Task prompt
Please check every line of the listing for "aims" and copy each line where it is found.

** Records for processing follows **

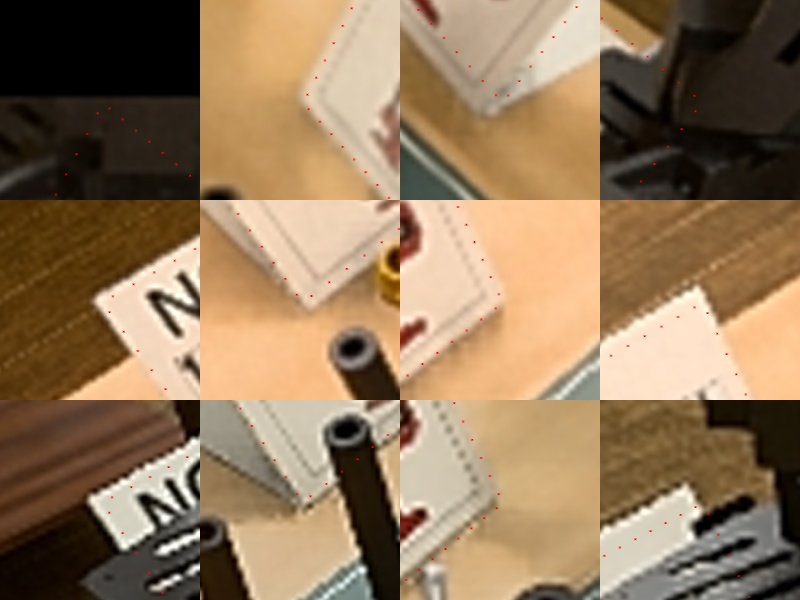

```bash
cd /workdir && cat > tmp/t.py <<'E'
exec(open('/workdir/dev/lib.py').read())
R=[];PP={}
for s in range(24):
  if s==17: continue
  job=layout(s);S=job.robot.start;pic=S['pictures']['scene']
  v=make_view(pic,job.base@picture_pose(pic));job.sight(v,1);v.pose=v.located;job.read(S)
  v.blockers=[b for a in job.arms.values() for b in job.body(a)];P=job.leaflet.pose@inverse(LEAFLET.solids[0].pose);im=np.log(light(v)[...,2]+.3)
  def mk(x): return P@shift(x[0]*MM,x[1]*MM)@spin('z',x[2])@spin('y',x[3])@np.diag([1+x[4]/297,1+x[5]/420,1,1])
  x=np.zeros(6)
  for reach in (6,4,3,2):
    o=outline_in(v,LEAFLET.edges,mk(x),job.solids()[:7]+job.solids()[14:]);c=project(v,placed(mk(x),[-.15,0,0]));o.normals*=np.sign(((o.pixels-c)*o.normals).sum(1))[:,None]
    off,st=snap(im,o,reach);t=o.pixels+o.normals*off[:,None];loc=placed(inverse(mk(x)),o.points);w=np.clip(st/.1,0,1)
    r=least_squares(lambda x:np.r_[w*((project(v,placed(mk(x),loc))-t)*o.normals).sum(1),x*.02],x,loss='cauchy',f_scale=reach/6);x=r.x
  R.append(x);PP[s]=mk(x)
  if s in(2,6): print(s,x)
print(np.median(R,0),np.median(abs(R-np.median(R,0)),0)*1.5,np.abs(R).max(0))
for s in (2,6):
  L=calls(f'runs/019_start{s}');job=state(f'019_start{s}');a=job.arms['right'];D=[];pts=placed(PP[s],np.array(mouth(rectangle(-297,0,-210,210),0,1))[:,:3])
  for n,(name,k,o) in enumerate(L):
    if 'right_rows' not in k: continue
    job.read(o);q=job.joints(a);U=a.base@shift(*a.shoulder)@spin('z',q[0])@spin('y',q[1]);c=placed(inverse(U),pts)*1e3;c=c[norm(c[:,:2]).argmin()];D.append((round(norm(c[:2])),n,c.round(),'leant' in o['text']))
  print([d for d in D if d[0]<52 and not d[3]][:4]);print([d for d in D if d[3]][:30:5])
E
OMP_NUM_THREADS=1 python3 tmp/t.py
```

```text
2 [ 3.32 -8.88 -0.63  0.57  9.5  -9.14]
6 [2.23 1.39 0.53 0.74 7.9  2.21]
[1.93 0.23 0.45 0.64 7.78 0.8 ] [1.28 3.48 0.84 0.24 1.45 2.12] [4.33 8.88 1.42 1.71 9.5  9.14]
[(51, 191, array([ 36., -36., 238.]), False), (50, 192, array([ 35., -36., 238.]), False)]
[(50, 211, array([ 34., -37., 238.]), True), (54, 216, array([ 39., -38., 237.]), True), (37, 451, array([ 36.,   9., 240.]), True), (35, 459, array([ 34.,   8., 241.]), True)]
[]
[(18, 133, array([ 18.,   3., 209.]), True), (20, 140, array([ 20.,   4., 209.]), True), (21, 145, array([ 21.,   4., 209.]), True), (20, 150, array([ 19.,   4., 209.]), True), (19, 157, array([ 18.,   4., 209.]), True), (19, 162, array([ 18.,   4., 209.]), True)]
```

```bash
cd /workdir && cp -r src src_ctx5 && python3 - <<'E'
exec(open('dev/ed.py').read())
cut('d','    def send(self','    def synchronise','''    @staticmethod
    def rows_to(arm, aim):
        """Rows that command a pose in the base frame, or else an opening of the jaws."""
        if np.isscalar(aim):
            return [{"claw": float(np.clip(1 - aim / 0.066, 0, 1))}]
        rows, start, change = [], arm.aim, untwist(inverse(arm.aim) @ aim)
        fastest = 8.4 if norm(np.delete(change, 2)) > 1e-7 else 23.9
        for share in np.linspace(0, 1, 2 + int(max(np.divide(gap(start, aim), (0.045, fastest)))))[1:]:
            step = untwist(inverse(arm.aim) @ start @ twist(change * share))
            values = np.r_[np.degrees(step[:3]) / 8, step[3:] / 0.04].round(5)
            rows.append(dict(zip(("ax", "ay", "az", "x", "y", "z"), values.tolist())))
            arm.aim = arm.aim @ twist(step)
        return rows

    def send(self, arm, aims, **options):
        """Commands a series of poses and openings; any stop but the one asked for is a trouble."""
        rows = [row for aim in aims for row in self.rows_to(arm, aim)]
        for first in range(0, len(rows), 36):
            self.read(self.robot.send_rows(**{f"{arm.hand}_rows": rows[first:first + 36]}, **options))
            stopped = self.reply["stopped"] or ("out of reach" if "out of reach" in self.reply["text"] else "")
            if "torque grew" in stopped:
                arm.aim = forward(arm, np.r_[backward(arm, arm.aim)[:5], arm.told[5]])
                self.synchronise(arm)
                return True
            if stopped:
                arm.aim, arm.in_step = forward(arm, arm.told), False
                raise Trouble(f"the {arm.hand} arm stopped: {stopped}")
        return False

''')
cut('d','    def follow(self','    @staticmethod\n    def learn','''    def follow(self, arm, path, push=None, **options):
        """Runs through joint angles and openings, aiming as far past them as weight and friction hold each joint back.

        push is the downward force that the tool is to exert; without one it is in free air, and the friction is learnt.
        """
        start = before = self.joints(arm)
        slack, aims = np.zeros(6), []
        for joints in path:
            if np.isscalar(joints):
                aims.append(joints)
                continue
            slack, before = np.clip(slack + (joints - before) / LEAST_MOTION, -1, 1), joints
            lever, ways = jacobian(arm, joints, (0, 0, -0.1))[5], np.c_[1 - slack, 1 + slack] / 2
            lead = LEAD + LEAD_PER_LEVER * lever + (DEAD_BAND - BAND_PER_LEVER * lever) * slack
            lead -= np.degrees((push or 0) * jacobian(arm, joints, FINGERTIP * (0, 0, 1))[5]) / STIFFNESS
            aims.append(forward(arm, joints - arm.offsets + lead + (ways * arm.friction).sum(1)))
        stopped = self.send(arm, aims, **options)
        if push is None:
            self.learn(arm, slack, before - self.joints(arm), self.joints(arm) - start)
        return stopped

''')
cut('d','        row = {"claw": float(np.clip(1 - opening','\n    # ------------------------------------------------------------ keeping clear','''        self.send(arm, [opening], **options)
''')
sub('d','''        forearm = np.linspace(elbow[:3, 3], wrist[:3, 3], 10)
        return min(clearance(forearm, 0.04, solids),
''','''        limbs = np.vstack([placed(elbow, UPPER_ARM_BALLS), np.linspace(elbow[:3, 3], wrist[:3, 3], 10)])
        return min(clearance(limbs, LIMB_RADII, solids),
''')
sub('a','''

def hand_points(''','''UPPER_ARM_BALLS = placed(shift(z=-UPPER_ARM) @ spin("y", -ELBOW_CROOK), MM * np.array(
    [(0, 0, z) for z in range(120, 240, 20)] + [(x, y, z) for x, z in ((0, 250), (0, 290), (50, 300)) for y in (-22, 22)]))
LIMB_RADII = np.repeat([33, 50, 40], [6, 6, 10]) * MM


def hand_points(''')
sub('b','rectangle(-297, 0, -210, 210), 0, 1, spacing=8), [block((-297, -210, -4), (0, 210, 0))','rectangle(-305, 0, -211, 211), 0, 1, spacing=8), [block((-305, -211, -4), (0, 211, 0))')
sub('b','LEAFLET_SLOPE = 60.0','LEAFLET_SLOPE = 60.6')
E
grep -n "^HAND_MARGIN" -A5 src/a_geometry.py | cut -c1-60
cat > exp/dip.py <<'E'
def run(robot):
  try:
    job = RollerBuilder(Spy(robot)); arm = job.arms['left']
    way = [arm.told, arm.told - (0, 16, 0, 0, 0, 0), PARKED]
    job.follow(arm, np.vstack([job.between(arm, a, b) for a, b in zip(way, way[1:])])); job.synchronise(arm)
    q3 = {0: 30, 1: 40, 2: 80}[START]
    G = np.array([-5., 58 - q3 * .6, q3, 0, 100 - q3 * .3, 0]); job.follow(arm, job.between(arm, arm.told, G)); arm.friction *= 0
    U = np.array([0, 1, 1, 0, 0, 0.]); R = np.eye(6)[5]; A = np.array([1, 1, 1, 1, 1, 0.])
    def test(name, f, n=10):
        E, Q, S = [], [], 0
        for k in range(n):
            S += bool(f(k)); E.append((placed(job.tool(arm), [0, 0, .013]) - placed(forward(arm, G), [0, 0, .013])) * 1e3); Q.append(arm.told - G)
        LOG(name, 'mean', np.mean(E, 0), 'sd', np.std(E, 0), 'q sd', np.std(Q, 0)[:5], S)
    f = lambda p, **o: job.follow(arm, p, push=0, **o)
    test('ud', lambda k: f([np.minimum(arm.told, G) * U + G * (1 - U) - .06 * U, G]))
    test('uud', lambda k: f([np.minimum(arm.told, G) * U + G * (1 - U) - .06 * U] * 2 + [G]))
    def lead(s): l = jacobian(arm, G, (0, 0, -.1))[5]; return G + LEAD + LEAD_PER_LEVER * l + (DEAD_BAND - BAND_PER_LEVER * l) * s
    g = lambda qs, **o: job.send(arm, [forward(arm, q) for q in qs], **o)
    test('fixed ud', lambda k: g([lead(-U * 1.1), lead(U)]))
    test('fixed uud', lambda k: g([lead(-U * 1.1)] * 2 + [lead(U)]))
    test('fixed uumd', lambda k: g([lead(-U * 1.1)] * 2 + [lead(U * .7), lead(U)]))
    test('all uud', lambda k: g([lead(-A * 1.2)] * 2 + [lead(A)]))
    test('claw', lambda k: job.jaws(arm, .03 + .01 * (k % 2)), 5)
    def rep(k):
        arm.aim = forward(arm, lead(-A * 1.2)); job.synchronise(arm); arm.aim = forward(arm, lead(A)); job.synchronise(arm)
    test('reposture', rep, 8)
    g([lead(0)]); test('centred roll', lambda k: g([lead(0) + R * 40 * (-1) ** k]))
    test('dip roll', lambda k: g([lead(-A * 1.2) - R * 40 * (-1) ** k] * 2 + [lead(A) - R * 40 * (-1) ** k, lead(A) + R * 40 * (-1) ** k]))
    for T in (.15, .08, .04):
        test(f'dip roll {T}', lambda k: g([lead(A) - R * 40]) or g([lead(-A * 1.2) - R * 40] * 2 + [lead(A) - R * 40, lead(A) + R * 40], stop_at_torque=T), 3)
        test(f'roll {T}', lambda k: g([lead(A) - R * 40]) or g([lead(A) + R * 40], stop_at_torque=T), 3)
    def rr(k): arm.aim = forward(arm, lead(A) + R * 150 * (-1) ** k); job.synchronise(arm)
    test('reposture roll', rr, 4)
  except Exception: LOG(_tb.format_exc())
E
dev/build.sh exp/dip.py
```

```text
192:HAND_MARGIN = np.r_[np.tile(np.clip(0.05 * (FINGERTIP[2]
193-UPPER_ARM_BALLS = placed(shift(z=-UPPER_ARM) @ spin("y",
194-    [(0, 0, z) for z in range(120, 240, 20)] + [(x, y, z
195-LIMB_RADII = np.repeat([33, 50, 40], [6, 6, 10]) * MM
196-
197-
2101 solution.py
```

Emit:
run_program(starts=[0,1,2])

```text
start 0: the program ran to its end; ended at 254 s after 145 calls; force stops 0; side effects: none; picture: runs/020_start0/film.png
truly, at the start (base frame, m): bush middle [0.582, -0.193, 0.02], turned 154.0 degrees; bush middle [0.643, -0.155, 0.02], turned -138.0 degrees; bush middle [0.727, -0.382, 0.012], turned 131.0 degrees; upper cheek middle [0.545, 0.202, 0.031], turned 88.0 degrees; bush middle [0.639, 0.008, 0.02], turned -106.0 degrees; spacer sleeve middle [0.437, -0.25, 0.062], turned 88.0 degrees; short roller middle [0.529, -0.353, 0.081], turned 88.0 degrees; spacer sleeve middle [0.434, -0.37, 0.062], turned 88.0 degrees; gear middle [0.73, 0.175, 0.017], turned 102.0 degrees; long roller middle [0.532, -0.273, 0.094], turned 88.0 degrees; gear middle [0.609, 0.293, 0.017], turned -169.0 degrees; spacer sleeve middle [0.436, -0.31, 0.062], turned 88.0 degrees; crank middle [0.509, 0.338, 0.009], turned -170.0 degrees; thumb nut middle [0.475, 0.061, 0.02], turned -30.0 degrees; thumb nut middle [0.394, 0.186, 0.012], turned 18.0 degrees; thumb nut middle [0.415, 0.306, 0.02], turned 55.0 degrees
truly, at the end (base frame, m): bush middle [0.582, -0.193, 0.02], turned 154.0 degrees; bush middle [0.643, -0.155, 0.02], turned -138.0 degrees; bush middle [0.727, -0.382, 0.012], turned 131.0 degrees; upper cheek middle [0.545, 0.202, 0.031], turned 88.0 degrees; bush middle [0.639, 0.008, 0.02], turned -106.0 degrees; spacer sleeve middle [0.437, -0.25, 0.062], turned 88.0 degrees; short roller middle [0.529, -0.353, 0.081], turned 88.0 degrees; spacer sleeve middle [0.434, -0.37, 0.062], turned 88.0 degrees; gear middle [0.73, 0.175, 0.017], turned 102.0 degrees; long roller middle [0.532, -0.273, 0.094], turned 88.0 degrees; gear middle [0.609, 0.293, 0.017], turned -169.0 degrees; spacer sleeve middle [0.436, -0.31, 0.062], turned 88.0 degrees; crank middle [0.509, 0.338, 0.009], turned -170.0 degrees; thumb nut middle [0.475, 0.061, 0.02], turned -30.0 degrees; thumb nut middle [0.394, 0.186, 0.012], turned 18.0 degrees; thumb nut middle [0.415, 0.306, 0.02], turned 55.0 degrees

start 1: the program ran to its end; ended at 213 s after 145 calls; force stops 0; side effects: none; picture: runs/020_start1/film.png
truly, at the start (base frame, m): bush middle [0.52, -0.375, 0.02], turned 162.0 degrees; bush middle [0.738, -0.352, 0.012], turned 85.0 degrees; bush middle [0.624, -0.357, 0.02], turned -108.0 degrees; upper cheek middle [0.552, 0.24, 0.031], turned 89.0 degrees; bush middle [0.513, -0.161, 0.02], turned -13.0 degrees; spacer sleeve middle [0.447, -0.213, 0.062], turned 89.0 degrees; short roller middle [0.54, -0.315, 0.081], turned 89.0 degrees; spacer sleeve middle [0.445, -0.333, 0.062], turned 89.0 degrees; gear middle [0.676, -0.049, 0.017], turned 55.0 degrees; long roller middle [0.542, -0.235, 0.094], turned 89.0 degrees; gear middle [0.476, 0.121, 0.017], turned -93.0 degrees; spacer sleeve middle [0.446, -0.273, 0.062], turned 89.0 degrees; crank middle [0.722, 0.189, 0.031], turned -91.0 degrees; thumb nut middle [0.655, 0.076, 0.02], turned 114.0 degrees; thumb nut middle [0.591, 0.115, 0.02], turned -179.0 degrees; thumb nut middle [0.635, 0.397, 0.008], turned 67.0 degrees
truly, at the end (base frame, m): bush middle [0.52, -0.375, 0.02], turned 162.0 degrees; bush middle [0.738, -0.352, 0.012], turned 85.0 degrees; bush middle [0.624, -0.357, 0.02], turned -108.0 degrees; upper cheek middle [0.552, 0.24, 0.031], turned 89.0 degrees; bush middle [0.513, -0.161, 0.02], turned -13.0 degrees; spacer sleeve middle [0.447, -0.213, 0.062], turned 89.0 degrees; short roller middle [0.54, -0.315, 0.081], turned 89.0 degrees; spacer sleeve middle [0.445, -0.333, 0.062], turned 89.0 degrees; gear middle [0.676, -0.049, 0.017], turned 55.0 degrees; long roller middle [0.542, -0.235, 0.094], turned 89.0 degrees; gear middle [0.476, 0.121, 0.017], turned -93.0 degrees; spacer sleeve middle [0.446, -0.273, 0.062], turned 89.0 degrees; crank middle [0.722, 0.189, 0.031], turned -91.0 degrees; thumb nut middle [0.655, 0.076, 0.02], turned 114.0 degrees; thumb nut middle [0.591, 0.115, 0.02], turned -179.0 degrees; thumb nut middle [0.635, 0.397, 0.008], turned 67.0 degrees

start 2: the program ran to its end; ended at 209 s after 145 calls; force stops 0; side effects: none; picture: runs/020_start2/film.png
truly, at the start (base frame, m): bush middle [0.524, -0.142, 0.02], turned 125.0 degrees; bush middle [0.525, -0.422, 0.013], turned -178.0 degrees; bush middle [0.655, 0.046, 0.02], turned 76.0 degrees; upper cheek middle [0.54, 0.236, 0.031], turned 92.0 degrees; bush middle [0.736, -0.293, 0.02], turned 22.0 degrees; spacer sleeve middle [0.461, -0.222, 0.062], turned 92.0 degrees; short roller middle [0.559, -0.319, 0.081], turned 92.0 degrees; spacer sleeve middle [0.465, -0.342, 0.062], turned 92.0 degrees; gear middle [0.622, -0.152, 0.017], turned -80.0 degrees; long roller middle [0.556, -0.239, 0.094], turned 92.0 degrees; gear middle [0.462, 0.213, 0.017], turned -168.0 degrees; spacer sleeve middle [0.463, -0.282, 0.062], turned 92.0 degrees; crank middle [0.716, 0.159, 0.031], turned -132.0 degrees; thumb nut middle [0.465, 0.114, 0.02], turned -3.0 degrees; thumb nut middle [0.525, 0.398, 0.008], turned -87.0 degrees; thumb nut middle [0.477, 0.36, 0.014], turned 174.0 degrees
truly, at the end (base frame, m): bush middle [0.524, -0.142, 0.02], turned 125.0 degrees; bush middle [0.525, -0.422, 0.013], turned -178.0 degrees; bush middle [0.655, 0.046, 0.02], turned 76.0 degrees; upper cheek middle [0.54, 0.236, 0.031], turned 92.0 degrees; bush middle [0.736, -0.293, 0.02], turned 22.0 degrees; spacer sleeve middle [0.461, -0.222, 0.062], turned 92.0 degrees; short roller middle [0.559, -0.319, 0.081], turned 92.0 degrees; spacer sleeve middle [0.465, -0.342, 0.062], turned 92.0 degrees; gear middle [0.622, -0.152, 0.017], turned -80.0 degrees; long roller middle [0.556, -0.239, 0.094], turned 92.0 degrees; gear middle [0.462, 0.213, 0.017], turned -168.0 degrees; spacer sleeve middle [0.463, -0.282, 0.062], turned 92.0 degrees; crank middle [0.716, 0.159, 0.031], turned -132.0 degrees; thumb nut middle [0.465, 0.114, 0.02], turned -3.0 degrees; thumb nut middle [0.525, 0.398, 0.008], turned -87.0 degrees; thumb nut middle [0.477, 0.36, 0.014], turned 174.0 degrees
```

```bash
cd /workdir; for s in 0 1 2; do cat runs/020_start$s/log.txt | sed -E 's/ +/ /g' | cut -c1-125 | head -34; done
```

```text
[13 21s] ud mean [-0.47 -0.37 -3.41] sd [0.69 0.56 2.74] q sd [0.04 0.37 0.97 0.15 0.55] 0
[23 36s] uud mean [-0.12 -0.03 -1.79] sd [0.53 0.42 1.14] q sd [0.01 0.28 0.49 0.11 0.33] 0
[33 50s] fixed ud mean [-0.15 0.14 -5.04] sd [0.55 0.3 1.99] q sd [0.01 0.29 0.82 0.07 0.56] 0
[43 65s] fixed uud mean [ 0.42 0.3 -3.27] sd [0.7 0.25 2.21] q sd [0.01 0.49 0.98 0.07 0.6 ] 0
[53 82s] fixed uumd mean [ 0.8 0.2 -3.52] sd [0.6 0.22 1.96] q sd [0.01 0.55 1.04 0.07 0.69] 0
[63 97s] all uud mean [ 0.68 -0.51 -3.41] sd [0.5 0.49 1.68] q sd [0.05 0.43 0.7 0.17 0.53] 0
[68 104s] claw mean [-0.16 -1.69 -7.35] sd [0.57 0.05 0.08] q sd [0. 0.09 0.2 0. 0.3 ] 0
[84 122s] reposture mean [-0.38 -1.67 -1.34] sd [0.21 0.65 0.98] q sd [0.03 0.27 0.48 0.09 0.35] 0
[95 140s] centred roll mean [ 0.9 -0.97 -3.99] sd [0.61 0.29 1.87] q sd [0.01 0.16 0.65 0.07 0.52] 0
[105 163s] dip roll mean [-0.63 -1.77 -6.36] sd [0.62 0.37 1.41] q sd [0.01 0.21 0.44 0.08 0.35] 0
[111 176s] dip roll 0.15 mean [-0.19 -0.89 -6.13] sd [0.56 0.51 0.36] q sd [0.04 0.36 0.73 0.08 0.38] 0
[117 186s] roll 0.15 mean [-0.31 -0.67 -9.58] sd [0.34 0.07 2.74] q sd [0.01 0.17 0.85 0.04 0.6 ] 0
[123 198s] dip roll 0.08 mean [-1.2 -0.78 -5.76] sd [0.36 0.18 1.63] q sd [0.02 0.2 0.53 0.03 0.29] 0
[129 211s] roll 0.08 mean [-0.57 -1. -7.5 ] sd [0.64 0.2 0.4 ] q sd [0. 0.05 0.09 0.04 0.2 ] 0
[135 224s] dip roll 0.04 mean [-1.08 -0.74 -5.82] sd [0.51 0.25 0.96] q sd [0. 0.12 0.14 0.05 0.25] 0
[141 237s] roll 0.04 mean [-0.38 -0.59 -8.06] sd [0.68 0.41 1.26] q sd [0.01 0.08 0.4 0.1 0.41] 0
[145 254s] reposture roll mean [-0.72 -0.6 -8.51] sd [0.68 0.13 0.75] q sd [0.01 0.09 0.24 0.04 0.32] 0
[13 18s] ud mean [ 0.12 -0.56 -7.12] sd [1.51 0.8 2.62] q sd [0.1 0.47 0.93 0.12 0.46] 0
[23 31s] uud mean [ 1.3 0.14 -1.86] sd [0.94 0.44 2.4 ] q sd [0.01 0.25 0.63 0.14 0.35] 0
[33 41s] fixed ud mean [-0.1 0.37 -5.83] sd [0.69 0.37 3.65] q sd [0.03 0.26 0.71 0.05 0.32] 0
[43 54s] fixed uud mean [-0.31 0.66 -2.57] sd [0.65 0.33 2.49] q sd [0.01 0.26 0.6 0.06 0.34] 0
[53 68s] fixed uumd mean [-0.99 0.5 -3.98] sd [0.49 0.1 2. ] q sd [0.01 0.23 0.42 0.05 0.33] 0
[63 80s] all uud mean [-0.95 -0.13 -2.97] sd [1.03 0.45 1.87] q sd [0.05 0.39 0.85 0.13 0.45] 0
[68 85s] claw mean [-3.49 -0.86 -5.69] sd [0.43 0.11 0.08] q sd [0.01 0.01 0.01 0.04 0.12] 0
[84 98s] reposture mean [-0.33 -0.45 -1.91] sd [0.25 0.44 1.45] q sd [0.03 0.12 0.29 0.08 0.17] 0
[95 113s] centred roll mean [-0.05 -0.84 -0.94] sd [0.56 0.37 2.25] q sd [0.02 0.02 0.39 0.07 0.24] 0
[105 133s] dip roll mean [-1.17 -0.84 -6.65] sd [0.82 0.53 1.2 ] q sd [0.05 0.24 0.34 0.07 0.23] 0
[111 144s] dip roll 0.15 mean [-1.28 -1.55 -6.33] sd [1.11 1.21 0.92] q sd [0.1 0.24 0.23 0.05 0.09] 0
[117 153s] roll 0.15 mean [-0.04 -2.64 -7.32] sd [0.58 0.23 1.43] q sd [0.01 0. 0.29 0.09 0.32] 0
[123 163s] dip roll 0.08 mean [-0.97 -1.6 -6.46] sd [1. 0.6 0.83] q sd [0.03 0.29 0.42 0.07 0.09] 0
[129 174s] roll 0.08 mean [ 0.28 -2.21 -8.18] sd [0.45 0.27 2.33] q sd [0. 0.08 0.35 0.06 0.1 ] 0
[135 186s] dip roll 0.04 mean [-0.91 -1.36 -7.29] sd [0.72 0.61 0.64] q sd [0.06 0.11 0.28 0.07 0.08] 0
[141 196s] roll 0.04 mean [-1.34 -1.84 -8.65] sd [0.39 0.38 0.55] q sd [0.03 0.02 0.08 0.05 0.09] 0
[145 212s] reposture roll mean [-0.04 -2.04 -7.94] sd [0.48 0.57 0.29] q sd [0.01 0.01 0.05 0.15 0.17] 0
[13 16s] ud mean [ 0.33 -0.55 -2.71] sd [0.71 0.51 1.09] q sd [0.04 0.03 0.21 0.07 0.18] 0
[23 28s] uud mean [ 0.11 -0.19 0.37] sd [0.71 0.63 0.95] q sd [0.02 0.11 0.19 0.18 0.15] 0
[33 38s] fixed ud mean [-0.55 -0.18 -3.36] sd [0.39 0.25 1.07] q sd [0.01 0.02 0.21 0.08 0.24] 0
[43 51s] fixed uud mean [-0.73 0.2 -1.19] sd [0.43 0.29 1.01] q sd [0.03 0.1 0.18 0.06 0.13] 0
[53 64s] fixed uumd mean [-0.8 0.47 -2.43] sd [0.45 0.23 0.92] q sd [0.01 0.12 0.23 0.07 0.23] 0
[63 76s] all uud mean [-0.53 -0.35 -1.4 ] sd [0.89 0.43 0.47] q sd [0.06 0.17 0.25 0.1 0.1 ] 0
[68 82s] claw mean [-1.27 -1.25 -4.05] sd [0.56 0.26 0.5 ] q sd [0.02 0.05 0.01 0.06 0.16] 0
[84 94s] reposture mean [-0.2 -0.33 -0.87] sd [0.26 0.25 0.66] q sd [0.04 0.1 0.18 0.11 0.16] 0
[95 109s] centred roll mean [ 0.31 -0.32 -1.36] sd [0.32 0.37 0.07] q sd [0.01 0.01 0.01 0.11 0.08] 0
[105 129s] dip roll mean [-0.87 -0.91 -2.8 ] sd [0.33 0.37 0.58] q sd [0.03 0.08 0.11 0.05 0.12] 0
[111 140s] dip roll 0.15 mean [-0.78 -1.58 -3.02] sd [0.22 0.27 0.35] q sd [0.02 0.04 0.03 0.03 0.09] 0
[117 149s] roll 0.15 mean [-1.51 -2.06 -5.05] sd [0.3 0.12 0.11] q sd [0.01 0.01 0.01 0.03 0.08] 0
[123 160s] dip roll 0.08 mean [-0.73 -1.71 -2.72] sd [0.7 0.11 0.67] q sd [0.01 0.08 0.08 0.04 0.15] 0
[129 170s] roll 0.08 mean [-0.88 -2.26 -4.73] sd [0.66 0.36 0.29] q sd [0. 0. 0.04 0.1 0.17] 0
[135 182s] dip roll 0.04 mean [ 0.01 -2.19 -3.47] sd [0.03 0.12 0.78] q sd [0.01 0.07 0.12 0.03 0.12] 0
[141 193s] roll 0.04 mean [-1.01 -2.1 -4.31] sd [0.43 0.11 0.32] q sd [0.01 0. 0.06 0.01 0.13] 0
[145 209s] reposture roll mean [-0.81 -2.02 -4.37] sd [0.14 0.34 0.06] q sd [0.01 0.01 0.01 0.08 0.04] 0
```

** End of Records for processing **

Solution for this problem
    def send(self, arm, aims, **options):
        rows = [row for aim in aims for row in self.rows_to(arm, aim)]
        slack, aims = np.zeros(6), []
                aims.append(joints)
            aims.append(forward(arm, joints - arm.offsets + lead + (ways * arm.friction).sum(1)))
        stopped = self.send(arm, aims, **options)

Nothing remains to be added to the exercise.